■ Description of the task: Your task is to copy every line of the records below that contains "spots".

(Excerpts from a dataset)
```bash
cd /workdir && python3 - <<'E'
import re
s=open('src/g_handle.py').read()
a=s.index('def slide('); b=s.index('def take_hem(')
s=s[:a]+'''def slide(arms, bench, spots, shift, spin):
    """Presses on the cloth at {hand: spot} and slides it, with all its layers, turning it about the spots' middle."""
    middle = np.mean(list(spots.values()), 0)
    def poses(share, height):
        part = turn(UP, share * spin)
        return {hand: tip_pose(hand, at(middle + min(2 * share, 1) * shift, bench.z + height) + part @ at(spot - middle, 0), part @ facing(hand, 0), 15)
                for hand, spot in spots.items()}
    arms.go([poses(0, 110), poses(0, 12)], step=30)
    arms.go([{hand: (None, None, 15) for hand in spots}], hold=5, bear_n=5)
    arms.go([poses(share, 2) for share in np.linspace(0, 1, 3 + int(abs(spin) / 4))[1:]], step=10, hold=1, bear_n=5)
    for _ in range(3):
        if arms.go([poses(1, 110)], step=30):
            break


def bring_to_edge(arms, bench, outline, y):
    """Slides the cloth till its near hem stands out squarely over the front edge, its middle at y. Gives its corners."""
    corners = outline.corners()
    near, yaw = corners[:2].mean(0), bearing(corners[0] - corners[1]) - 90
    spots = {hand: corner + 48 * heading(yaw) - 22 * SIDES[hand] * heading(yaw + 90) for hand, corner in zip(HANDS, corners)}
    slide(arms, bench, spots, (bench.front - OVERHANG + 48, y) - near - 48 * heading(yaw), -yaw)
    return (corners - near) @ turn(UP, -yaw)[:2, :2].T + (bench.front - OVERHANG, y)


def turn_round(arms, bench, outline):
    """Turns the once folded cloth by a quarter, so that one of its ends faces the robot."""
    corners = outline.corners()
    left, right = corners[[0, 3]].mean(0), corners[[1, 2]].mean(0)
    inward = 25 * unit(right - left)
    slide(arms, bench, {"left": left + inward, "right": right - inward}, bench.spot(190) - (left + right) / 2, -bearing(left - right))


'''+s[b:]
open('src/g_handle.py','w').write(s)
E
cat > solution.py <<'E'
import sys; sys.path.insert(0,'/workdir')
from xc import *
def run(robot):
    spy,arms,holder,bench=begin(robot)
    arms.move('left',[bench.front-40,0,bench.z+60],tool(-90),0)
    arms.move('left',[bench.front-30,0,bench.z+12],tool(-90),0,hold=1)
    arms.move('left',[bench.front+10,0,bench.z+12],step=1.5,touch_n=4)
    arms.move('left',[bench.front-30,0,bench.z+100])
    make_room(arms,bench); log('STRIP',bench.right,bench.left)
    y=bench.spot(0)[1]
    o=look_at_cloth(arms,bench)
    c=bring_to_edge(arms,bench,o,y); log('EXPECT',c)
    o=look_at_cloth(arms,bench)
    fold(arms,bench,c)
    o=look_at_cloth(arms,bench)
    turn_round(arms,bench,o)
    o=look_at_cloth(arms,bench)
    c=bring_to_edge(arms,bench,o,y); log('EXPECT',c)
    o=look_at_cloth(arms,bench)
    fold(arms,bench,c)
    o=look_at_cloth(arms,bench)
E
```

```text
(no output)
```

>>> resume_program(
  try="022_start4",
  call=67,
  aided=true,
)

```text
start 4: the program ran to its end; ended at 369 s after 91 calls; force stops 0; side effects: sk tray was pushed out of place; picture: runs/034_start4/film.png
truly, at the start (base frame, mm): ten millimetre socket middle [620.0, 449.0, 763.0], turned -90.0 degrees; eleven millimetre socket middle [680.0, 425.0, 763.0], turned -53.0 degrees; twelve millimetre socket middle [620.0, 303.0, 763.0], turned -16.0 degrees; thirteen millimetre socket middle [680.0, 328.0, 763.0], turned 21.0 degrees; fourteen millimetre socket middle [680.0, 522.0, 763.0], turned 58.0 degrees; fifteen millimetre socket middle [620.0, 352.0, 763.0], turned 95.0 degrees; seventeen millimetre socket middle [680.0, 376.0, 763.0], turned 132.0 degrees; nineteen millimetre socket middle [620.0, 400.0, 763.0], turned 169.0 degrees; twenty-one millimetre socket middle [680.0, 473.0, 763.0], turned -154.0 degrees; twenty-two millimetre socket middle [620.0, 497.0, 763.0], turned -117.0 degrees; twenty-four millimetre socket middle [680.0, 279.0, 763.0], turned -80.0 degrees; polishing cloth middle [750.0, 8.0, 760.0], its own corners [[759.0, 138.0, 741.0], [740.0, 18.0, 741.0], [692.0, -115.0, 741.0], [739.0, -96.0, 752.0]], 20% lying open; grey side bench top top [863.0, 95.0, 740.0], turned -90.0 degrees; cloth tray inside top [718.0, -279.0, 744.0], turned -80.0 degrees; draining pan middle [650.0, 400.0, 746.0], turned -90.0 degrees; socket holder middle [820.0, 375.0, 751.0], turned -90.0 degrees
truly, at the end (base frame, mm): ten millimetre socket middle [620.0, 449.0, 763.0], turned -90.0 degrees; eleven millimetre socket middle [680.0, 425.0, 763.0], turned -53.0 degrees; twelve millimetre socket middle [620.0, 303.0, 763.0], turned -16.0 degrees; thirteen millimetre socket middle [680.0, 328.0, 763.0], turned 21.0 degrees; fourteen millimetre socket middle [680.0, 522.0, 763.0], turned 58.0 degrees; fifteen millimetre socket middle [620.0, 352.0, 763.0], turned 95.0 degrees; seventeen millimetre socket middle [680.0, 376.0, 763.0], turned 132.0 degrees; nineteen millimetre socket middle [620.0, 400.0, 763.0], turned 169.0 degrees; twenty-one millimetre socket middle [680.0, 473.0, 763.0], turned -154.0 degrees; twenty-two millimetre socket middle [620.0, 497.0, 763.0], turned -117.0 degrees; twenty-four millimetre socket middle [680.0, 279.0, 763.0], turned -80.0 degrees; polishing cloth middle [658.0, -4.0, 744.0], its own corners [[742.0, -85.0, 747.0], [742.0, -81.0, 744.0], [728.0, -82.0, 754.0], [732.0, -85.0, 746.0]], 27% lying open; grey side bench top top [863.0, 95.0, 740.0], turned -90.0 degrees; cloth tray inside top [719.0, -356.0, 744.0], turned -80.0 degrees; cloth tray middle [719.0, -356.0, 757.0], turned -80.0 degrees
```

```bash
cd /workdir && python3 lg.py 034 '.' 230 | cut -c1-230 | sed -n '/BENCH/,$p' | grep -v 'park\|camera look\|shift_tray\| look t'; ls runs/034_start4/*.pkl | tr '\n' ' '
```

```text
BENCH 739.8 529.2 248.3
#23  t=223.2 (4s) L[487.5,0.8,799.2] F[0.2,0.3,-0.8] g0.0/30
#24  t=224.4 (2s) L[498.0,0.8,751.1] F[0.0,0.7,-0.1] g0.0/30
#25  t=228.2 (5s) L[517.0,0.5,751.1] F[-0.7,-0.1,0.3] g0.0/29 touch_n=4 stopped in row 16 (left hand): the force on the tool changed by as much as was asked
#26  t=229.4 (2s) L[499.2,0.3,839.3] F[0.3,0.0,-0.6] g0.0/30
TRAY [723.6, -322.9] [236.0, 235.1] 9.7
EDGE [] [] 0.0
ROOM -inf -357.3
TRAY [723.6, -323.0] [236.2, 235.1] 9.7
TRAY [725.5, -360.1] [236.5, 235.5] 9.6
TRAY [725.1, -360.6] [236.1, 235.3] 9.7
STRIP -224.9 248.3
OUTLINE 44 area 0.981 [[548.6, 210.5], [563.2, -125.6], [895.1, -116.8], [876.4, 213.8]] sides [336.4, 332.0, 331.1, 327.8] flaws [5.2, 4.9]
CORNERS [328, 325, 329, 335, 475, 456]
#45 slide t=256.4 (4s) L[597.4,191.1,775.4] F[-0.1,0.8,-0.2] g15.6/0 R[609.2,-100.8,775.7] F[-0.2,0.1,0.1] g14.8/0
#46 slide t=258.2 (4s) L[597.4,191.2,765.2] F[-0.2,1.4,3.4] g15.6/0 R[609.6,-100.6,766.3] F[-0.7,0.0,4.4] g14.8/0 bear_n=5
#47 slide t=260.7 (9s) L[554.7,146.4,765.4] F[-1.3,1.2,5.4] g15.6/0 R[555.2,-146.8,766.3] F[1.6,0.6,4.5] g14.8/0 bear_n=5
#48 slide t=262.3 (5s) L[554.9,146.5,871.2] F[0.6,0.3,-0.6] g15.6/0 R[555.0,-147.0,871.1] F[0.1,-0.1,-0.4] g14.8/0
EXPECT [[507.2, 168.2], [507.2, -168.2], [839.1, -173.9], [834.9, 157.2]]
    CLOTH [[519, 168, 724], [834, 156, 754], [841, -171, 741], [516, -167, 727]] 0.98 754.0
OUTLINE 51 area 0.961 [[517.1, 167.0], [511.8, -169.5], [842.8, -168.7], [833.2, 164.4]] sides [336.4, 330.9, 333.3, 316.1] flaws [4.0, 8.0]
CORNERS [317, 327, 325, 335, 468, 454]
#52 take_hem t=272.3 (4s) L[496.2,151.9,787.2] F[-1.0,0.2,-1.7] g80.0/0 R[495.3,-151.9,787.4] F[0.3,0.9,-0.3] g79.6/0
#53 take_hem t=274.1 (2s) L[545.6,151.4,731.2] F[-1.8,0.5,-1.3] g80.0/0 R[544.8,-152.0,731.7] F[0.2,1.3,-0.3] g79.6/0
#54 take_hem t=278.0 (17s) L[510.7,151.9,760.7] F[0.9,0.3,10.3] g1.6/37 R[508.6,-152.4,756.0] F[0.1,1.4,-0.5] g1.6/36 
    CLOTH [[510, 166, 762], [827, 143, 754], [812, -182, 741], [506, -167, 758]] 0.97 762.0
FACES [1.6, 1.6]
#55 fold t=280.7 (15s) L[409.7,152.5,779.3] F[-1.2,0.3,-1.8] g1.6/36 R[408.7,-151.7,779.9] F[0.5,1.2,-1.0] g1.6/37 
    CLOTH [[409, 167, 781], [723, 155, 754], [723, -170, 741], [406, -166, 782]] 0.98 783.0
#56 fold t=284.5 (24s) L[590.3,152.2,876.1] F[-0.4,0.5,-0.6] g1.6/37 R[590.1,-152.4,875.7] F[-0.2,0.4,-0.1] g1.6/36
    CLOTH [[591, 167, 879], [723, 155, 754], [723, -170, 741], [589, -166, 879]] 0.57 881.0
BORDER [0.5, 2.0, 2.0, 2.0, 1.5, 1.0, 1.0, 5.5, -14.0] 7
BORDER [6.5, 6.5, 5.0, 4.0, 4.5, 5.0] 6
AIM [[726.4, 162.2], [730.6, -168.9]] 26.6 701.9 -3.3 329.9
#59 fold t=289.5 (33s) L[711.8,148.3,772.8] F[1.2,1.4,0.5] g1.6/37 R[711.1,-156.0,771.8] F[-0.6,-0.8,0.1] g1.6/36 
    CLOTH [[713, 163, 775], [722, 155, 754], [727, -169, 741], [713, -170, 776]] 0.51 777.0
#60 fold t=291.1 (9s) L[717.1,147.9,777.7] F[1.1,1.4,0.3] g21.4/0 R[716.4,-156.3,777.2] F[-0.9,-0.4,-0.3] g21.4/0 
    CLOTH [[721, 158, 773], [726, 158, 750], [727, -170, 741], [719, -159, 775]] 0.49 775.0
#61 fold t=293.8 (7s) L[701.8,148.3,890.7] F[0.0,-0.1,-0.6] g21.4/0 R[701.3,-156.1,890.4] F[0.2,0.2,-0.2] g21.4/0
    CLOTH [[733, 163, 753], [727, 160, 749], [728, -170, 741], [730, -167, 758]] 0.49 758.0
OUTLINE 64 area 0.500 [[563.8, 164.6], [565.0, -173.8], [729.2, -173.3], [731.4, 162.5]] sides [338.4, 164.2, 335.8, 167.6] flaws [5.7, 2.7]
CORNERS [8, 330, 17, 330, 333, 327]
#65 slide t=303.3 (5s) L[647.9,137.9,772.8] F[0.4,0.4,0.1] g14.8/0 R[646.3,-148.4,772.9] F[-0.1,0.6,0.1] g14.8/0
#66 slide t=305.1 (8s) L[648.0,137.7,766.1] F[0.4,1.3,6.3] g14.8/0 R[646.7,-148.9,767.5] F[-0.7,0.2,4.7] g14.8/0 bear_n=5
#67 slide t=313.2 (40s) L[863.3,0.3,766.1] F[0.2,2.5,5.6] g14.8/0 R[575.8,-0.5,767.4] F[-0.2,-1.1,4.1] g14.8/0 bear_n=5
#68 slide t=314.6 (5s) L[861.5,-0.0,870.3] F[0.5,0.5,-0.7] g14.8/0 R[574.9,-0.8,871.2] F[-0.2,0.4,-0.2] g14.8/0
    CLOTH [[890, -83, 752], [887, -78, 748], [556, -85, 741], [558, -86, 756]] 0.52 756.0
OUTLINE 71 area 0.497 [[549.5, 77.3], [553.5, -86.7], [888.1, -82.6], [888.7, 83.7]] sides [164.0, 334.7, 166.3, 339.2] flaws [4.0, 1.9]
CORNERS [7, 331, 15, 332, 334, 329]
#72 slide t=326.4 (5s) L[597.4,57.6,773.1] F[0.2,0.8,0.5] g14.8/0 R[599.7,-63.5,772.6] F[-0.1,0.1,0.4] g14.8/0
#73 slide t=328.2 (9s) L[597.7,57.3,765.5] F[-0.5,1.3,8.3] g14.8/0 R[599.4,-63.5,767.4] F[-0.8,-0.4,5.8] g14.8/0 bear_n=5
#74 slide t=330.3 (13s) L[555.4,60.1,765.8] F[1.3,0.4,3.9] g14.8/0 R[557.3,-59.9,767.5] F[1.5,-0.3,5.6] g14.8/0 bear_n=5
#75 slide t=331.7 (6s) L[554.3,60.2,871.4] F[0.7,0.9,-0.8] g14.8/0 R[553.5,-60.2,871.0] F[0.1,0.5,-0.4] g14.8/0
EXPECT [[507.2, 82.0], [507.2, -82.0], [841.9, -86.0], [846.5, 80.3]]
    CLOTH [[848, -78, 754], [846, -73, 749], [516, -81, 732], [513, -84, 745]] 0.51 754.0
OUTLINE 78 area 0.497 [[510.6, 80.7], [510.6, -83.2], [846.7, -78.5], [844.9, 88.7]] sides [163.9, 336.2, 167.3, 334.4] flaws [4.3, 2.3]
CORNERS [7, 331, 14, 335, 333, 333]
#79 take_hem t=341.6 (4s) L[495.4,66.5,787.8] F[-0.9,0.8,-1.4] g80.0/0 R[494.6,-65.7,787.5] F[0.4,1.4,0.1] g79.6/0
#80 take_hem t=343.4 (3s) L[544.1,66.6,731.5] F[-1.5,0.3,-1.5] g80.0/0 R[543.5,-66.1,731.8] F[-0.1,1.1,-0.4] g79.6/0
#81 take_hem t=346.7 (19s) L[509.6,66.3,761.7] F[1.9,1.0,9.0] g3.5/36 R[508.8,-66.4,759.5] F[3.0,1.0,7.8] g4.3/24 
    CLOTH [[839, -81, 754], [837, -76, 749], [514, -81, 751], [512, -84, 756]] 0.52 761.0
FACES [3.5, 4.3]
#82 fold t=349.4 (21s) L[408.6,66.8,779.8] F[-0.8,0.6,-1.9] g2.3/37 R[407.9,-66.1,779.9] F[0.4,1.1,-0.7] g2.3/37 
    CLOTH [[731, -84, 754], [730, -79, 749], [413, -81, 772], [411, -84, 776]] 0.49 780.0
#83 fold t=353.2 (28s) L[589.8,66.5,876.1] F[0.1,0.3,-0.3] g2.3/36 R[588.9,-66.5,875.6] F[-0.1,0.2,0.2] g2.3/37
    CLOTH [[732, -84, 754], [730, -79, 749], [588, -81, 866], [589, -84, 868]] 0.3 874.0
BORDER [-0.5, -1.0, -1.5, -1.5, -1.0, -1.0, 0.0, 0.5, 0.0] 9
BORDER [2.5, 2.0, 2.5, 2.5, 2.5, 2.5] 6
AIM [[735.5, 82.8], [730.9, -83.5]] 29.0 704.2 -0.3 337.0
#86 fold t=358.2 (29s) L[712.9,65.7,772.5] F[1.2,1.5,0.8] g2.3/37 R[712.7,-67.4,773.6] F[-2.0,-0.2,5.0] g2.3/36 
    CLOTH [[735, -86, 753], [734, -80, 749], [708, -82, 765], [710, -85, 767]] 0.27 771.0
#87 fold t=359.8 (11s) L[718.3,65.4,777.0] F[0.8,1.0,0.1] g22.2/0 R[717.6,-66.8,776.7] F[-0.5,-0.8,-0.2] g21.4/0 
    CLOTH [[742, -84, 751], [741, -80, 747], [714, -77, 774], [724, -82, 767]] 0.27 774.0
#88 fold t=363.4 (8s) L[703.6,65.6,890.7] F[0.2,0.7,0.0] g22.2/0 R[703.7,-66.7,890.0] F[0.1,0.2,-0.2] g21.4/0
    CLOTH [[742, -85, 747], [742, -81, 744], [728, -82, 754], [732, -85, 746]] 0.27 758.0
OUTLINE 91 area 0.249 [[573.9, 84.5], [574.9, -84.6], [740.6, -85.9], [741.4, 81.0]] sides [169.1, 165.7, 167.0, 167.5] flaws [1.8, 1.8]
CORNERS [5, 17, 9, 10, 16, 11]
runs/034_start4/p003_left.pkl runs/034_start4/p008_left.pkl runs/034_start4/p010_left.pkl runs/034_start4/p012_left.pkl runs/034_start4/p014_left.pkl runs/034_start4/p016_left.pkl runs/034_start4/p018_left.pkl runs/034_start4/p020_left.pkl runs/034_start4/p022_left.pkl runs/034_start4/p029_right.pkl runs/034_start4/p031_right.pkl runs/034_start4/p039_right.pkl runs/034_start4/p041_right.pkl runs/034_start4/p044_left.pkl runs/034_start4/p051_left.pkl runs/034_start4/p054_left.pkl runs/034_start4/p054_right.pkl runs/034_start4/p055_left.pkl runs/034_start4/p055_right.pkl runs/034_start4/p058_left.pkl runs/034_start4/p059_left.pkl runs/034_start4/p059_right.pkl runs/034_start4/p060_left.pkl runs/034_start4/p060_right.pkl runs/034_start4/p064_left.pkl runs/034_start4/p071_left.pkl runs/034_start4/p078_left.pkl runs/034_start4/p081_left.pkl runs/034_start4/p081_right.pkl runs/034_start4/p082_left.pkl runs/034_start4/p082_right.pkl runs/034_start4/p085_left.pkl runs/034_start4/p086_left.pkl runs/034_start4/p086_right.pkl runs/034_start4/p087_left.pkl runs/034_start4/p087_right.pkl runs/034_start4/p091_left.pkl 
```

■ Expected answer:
s=s[:a]+'''def slide(arms, bench, spots, shift, spin):
    """Presses on the cloth at {hand: spot} and slides it, with all its layers, turning it about the spots' middle."""
    middle = np.mean(list(spots.values()), 0)
                for hand, spot in spots.items()}
    arms.go([{hand: (None, None, 15) for hand in spots}], hold=5, bear_n=5)
    spots = {hand: corner + 48 * heading(yaw) - 22 * SIDES[hand] * heading(yaw + 90) for hand, corner in zip(HANDS, corners)}
    slide(arms, bench, spots, (bench.front - OVERHANG + 48, y) - near - 48 * heading(yaw), -yaw)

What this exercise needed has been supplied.